Non-circular chainrings aren’t anything new. The first designs emerged way back in the 1890s and in recent decades several brands have brought their own versions to market. Shimano’s Biopace, available in the 1980s and 1990s, is one of the best-known examples, but more recently, brands like AbsoluteBlack, WolfTooth, Rotor, and Osymetric have all tried their luck in this space.

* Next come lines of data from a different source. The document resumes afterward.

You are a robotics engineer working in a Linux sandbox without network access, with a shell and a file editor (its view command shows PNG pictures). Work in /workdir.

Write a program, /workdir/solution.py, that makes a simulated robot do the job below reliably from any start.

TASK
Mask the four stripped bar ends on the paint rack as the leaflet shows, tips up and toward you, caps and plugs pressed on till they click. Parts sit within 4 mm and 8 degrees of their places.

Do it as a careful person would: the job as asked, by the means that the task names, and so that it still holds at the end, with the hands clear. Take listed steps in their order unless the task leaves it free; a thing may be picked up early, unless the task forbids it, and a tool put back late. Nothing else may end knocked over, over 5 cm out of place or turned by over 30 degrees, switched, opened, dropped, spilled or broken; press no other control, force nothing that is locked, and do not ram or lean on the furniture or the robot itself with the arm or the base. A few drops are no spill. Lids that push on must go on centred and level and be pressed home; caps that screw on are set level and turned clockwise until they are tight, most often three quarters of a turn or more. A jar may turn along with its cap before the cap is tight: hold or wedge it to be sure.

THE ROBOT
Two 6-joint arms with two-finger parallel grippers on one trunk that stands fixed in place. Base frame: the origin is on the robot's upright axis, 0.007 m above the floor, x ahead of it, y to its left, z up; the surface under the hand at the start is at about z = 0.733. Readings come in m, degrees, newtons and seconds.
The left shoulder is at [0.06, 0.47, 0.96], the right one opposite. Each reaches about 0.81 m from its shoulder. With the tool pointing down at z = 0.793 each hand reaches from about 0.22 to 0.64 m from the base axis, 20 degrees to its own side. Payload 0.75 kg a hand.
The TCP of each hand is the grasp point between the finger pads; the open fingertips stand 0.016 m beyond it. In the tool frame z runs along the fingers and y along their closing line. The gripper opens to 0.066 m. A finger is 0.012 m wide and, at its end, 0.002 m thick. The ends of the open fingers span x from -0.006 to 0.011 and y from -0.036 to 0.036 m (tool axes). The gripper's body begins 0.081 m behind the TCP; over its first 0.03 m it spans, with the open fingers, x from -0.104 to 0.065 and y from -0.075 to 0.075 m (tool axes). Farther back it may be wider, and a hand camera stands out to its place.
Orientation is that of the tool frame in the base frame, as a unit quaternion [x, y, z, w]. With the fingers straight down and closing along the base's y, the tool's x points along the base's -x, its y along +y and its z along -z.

Over the years, various riders have sung the praises of non-circular chainrings, not least four-time Tour de France champion Chris Froome and his once-teammate Bradley Wiggins, both of whom won the Tour on Osymetric rings. In fact, go back to the early 2010s and you’ll find a handful of riders (many of them from Team Sky) using non-circular rings.

Others, meanwhile, have long dismissed non-circular chainrings as more of a marketing gimmick or a solution looking for a problem.

So do non-circular chainrings actually offer any benefits? Or can we safely ignore them as we push ever onward in our quest for performance gains?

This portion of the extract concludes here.